Sederet Kader Terjerat KPK, Akuntabilitas dan Elektabilitas PDIP Bakal Tergerus

Nasional

NOTULA – Sejumlah kader Partai Demokrasi Indonesia Perjuangan (PDIP) diprediksi membuat elektabilitas dan akuntabilitas partai akan tergerus.

Asumsi itu disampaikan Direktur Eksekutif Oversight of Indonesia’s Democratic Policy, Satyo Purwanto, menanggapi ditangkapnya Gubernur Sulawesi Selatan, Nurdin Abdullah, yang menambah daftar kader PDIP terlibat kasus hukum dengan KPK.

Dia berpendapat, partai politik seharusnya konsisten menyaring kadernya. Karena Parpol memiliki tugas membangun peradaban Indonesia.

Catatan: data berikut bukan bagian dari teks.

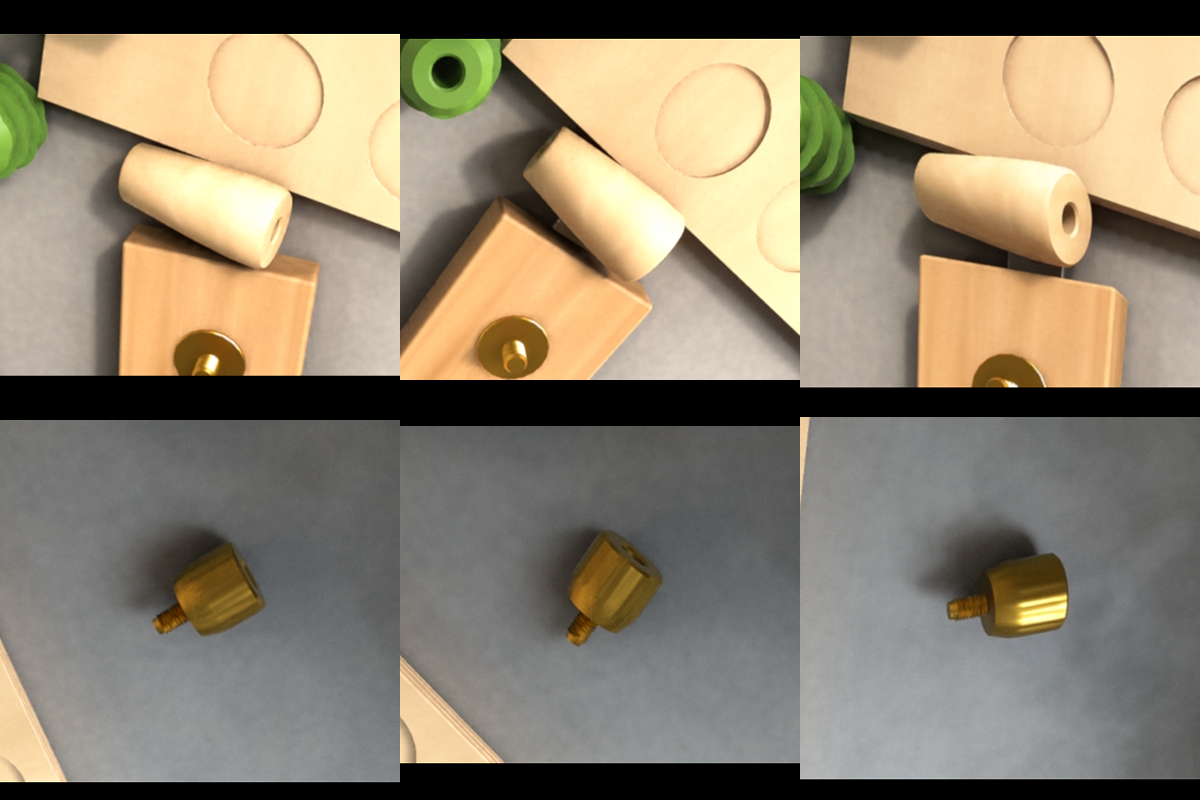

“Kader harus diingatkan agar selalu menjaga integritas dan tidak menyalahgunakan kekuasaan, apalagi korupsi, tapi sepertinya komitmen itu tidak ditaati sebagian kader PDIP dengan terkaitnya mereka pada sebagian perkara korupsi,” papar Satyo, seperti dikutip dari RMOL.id, Senin (1/3/21).

Dengan banyaknya kader dan kepala daerah dari PDIP yang terseret kasus korupsi, sambung Satyo, tidak akan mempengaruhi elektabilitas suara partai dalam jangka pendek ini.

“Beda halnya saat kasus korupsi akan punya pengaruh yang besar terhadap elektabilitas jika yang tersangkut adalah elite di pimpinan pusat partai. Namun, artinya peran parpol tersebut gagal dalam membangun peradaban masyarakat karena berkontribusi terhadap kerusakan sosial,” jelasnya.

Satyo menilai, seharusnya PDIP sejak awal mempunyai komitmen dalam proses penyaringan terhadap orang-orang yang berpotensi mempunyai persoalan hukum.

“Orang yang berpotensi punya persoalan hukum harusnya ditolak sedari awal, karena itu, seluruh proses pencalonan dan dukungan harus dipertanggungjawabkan oleh partai,” terangnya.

Sayangnya, lanjut Satyo, itu tidak terjadi di beberapa kasus lain, di mana kader-kader PDIP diduga juga terlibat persoalan korupsi dan penyalahgunaan kekuasaan.

“Sebut saja Harun Masiku, Juliari Batubara, Herman Herry dan Ihsan Yunus. Tentunya rentetan kejadian itu akan menggerus akuntabilitas dan elektabilitas partai di mata rakyat,” pungkasnya.